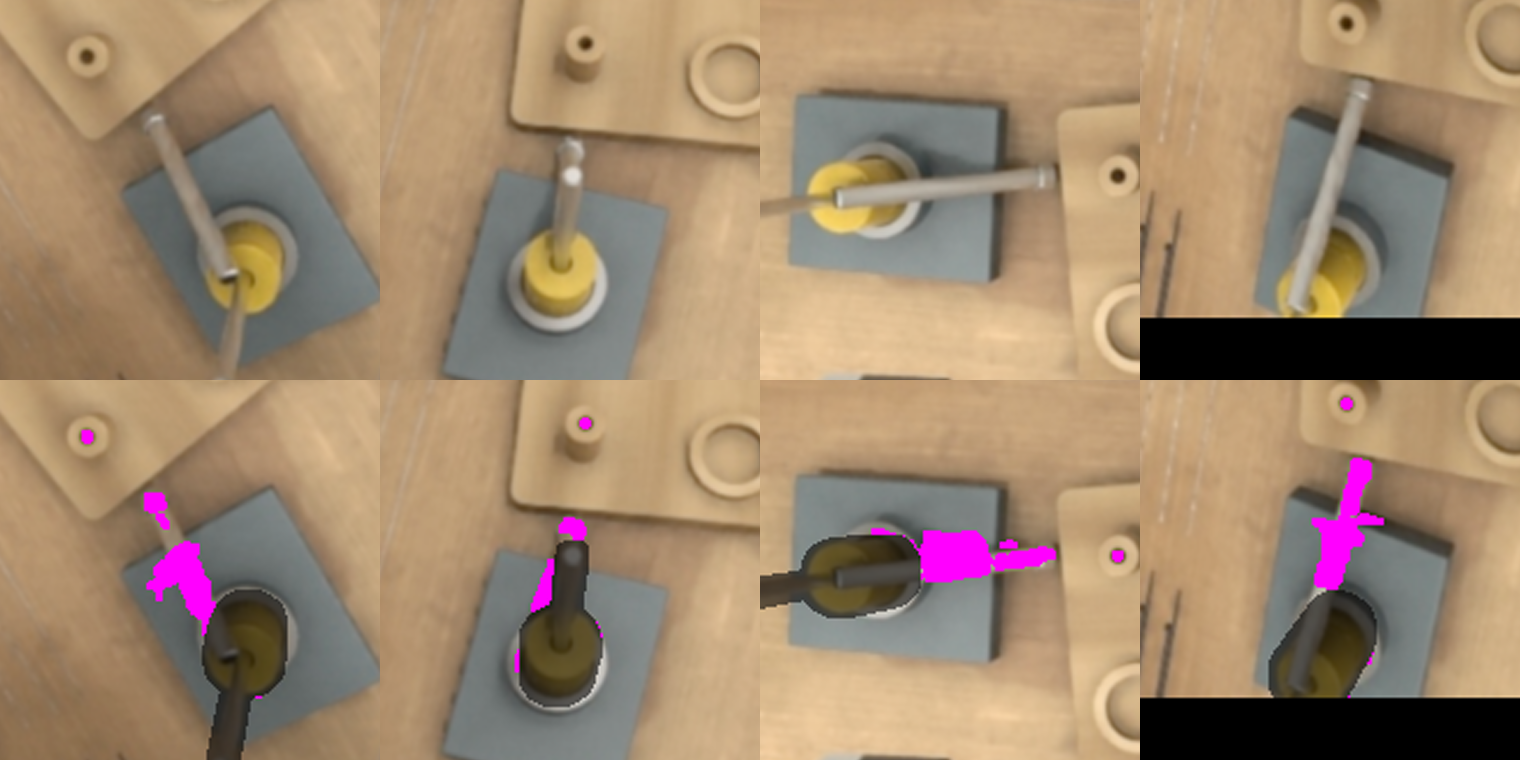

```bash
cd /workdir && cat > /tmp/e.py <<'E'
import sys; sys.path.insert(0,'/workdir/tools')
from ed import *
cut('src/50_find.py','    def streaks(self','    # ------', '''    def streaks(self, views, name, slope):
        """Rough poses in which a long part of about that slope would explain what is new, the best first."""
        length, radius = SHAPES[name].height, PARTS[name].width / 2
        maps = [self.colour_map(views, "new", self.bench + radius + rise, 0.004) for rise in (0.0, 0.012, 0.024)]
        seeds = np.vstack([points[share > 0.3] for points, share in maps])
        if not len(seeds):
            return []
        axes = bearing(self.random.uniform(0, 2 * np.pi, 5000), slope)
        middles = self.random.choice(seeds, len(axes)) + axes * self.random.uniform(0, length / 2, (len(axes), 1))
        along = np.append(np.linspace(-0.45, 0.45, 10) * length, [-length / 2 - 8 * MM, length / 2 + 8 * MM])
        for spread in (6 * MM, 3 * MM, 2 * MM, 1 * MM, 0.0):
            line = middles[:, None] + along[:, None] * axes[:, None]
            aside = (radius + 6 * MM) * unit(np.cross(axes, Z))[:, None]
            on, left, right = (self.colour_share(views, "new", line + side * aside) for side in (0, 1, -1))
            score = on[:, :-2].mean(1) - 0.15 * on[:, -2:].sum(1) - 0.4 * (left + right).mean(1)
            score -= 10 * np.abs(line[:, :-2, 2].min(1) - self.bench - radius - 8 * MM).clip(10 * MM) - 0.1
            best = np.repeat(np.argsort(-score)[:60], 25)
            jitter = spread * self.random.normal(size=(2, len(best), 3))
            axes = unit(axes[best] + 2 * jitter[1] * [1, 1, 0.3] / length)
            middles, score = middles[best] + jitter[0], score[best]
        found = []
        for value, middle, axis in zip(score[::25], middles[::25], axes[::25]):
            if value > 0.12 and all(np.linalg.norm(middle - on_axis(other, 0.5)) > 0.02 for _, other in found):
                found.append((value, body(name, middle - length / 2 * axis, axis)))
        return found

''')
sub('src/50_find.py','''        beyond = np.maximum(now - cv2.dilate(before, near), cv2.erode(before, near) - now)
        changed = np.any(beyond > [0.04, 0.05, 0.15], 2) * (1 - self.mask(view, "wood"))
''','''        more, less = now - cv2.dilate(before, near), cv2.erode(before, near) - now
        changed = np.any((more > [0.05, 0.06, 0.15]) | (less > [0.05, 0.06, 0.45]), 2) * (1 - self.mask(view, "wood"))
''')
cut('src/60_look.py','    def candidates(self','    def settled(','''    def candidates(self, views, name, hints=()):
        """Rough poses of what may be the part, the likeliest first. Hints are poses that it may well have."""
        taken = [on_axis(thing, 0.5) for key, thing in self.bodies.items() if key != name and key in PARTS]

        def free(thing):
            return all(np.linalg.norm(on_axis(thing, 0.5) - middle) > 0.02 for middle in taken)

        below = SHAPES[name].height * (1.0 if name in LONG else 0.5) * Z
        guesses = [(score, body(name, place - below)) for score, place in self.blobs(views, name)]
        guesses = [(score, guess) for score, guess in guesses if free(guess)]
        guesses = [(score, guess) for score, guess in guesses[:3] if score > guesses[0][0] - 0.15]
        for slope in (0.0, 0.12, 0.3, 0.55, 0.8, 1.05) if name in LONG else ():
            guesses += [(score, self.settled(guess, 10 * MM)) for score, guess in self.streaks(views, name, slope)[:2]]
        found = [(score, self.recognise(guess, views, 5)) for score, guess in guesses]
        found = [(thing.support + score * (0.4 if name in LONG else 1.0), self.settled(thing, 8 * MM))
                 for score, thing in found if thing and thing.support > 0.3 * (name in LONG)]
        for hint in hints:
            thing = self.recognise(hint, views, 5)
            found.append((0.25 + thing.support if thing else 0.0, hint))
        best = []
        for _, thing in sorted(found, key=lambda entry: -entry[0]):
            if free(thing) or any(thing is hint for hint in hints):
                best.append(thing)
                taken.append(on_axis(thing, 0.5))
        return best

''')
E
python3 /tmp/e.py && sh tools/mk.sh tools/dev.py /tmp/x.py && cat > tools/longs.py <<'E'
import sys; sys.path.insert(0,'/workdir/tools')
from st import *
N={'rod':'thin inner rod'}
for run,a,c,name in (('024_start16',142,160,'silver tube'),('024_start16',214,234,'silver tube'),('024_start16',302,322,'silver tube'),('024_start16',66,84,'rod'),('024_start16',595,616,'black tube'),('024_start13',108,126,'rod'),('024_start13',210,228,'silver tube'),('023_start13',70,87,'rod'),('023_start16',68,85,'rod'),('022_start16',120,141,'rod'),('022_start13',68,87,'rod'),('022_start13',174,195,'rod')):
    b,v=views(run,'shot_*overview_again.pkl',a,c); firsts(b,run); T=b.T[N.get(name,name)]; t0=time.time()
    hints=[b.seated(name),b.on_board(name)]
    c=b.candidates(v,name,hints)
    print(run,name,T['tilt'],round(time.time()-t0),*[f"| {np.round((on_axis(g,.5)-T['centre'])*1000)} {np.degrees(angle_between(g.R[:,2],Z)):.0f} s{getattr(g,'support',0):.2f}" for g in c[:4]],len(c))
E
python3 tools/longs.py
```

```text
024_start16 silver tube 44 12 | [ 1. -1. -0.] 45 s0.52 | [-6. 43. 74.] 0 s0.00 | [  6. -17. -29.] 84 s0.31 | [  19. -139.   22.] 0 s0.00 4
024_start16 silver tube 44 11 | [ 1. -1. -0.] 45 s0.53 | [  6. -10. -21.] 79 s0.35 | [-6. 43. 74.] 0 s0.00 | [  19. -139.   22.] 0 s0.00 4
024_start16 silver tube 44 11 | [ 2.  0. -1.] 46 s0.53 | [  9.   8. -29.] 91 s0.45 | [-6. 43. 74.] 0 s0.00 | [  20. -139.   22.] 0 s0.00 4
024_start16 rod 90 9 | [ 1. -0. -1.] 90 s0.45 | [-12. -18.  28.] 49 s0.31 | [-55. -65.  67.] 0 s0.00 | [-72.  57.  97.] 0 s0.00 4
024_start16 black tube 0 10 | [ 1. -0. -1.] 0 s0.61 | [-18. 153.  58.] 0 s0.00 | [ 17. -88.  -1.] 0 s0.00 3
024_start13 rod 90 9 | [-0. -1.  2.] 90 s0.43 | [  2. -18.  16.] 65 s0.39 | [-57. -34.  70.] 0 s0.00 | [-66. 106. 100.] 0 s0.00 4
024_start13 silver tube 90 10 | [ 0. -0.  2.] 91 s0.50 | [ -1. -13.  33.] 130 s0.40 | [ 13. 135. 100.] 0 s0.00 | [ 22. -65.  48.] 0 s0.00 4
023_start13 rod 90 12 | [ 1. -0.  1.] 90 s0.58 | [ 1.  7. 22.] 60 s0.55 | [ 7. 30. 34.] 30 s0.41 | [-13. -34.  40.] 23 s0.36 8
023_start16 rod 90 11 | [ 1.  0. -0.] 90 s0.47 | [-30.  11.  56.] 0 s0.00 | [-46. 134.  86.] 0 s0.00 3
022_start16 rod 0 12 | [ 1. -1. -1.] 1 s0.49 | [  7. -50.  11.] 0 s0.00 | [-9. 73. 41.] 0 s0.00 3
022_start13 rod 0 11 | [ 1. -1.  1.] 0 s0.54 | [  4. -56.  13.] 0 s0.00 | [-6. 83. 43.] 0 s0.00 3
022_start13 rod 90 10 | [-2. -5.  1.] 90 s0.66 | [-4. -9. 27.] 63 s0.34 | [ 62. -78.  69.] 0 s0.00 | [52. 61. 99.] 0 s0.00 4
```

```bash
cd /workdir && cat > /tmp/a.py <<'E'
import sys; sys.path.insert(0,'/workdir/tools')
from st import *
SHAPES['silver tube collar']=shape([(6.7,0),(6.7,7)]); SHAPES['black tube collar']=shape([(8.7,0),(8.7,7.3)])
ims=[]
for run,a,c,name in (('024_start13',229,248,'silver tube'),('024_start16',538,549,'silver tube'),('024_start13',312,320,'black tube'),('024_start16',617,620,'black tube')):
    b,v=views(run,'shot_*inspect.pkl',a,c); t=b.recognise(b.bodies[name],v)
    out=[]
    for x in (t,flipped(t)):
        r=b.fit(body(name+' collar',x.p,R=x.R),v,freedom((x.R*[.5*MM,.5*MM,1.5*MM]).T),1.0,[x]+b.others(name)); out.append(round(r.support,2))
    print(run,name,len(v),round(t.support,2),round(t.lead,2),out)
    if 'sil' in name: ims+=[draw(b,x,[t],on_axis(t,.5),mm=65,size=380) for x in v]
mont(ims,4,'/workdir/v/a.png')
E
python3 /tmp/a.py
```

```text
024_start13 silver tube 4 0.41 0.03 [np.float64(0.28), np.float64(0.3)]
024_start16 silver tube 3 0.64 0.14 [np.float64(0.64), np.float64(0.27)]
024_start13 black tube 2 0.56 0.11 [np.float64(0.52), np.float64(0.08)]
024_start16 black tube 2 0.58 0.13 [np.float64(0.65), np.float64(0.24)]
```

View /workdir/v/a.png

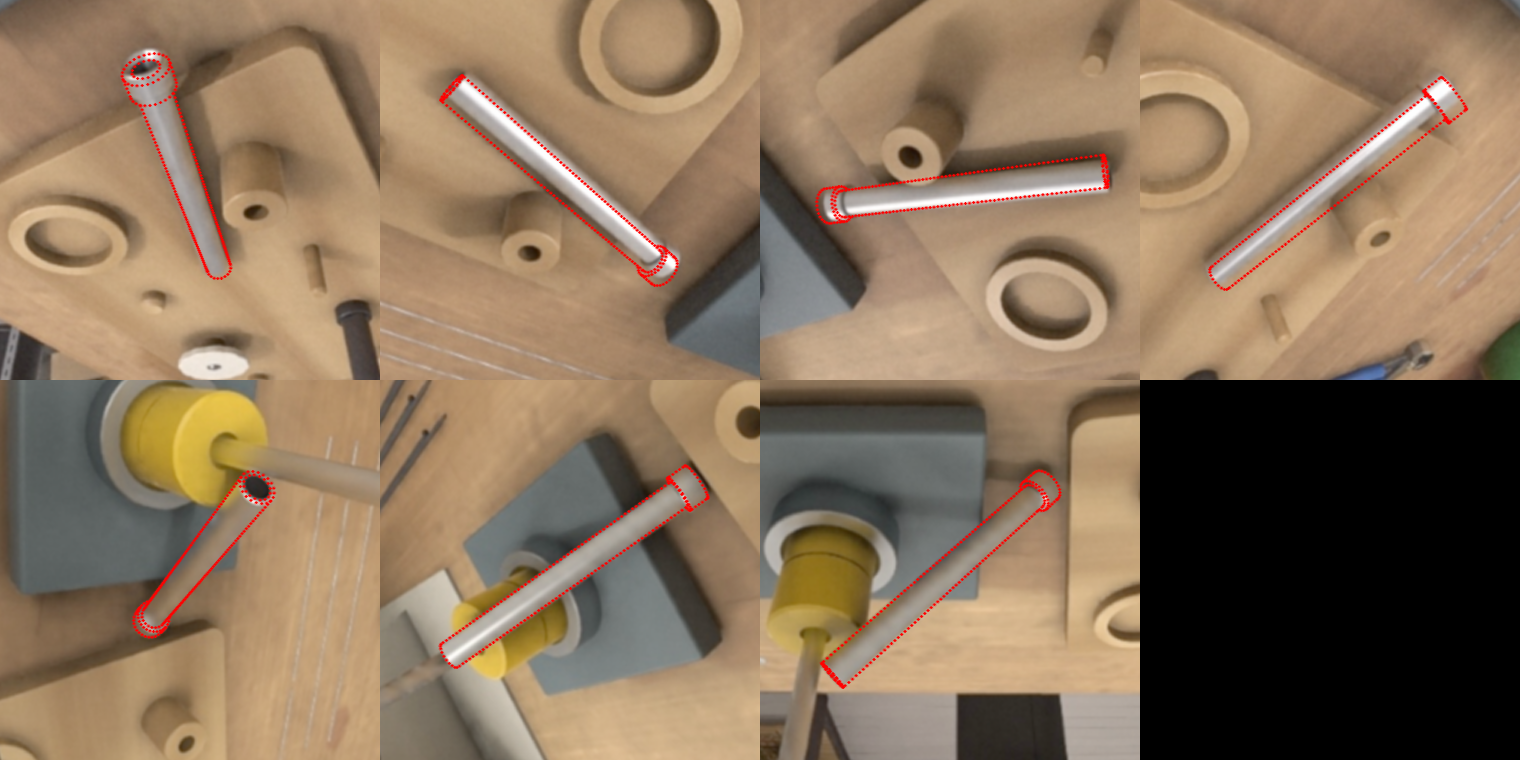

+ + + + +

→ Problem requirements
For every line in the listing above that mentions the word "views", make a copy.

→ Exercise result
cut('src/50_find.py','    def streaks(self','    # ------', '''    def streaks(self, views, name, slope):
        maps = [self.colour_map(views, "new", self.bench + radius + rise, 0.004) for rise in (0.0, 0.012, 0.024)]
            on, left, right = (self.colour_share(views, "new", line + side * aside) for side in (0, 1, -1))
cut('src/60_look.py','    def candidates(self','    def settled(','''    def candidates(self, views, name, hints=()):
        guesses = [(score, body(name, place - below)) for score, place in self.blobs(views, name)]
            guesses += [(score, self.settled(guess, 10 * MM)) for score, guess in self.streaks(views, name, slope)[:2]]
        found = [(score, self.recognise(guess, views, 5)) for score, guess in guesses]
            thing = self.recognise(hint, views, 5)
    b,v=views(run,'shot_*overview_again.pkl',a,c); firsts(b,run); T=b.T[N.get(name,name)]; t0=time.time()
    b,v=views(run,'shot_*inspect.pkl',a,c); t=b.recognise(b.bodies[name],v)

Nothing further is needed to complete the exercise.